Genes and proteins harboring variation causing the same disease phenotype tend to form directly (physically) connected clusters. Physical-interaction gene clusters associated with 38 disease phenotypes are shown. Gene and phenotype names are indicated for each cluster. The phenotype numbers and cluster colors serve as the key for Fig. 6.
Fig. 6.
Fig. 6.
Genes and proteins harboring variation causing the same disease phenotype tend to form directly (physically) connected clusters (continued from Fig. 5). (A) A visualization of the same 38 phenotypic gene clusters as shown in Fig. 5 within the GW molecular interaction network. Genes associated with the same phenotype are indicated by the same-color semitransparent spheres. Note that several genes within the network are known to affect multiple phenotypes (network nodes with multicolor stripes). The blue cubes represent essential genes and provide additional network context. (B) A detailed view of gene connectivity distribution (compare with Fig. 1 A and B) in the GW network. Disease (red and yellow spheres), essential (blue cubes), and other (white dots) genes are placed along concentric circles that represent gene connectivity layers within the molecular network. In our GW network the connectivity covers range between 1 (the outermost circle) and 340 (the center).
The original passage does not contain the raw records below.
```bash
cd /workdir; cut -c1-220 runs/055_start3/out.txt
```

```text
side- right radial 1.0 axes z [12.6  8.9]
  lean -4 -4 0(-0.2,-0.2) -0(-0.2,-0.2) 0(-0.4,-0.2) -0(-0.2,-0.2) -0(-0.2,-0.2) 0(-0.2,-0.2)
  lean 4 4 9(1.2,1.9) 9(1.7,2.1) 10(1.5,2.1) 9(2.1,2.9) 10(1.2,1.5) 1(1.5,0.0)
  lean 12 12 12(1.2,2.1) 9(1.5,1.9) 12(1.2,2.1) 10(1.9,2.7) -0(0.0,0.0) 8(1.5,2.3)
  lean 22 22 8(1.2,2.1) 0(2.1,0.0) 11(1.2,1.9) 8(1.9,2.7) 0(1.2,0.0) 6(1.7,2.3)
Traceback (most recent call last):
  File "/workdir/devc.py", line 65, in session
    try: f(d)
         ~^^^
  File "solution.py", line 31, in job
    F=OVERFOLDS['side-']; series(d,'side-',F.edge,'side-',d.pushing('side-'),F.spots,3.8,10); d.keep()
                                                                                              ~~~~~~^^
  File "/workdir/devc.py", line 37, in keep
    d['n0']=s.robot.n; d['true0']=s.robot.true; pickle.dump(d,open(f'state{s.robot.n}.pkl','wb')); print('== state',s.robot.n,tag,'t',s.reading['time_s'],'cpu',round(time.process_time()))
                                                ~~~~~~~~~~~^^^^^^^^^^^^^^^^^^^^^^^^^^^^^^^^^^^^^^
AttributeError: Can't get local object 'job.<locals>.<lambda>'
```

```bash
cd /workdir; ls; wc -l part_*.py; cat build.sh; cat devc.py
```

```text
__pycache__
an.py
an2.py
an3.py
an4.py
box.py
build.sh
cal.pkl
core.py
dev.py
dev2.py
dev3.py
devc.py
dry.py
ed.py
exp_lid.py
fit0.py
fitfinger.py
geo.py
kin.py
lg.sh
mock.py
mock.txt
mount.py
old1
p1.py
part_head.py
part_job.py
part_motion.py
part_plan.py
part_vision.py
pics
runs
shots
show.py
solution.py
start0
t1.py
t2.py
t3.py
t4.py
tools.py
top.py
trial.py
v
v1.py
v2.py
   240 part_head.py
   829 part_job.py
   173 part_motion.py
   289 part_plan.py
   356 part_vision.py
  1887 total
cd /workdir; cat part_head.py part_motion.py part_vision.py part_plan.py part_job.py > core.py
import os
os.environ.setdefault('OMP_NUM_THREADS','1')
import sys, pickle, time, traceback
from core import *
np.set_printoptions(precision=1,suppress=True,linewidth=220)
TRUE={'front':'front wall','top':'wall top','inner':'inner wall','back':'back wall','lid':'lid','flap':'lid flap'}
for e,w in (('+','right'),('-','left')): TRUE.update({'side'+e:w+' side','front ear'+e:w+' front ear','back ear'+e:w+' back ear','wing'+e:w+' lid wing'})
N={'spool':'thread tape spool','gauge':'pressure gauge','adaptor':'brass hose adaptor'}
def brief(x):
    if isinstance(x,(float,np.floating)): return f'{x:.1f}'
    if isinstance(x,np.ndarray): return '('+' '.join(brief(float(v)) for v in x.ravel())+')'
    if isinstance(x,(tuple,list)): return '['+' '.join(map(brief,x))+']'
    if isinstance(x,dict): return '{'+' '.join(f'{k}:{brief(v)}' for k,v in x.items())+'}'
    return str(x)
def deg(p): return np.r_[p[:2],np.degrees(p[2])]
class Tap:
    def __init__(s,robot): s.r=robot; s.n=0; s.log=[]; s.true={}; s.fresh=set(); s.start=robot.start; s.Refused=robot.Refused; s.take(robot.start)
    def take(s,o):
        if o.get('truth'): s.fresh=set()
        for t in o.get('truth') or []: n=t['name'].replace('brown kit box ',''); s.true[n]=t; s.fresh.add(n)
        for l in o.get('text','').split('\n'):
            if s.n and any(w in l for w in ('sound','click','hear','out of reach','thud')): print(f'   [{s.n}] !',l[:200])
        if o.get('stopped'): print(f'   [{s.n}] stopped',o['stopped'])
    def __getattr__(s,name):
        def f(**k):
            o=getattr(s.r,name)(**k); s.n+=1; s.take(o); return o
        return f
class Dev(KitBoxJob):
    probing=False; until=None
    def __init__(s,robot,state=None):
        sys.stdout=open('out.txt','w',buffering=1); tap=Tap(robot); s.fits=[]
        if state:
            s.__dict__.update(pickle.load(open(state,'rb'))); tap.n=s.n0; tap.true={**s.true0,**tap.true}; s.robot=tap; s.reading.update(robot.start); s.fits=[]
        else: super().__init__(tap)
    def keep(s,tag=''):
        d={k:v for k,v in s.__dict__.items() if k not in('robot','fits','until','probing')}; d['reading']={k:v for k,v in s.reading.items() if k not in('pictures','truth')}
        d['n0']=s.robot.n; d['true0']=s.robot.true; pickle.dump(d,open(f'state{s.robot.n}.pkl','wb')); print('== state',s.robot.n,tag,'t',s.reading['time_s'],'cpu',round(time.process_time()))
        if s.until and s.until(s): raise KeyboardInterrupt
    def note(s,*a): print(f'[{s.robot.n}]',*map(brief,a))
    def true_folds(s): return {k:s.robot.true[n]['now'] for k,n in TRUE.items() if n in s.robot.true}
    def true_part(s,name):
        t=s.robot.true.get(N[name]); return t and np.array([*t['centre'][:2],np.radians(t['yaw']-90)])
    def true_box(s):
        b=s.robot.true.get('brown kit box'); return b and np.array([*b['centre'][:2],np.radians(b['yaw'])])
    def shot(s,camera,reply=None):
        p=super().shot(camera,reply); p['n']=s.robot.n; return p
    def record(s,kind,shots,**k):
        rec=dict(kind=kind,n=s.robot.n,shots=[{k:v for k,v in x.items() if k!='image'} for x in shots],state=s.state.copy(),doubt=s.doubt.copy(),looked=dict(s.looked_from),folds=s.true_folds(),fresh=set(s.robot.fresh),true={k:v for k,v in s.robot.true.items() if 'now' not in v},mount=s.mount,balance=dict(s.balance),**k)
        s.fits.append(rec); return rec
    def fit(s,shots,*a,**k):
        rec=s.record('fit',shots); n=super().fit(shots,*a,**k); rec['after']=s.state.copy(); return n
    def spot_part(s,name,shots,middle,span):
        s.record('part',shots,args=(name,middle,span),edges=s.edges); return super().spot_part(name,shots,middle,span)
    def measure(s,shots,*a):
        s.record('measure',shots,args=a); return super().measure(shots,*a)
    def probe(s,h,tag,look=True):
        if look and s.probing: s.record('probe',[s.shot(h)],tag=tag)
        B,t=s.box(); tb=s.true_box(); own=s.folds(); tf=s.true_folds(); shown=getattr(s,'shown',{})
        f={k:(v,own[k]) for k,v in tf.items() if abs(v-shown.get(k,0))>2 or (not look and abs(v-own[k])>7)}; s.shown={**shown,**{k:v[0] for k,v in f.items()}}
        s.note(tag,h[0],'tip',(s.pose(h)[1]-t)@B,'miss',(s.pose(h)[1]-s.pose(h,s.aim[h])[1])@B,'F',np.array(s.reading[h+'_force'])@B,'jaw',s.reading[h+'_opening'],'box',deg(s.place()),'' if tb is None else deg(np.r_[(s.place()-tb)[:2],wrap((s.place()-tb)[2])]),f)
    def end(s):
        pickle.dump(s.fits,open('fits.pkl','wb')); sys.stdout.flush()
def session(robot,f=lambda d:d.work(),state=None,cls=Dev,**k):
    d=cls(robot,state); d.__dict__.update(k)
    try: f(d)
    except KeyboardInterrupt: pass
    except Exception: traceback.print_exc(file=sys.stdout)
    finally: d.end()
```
We can see that the intermediate connectivity range contains a higher proportion of disease genes participating in physical clustering (red spheres) than the disease genes that do not (yellow spheres). Subplots (A and C) focus exclusively on the subset of disease genes that have within-phenotype physical-interaction clustering. (C) The overlaps and physical interactions between gene clusters linked to 38 disease phenotypes. Each node represents a whole disease cluster of the same color and number as used in Fig. 5. Two nodes are connected by a red edge when there is at least one direct physical interaction that links two genes from the two distinct phenotypic clusters represented by the graph nodes. Two nodes are connected by a green edge when their corresponding disease clusters share at least one gene.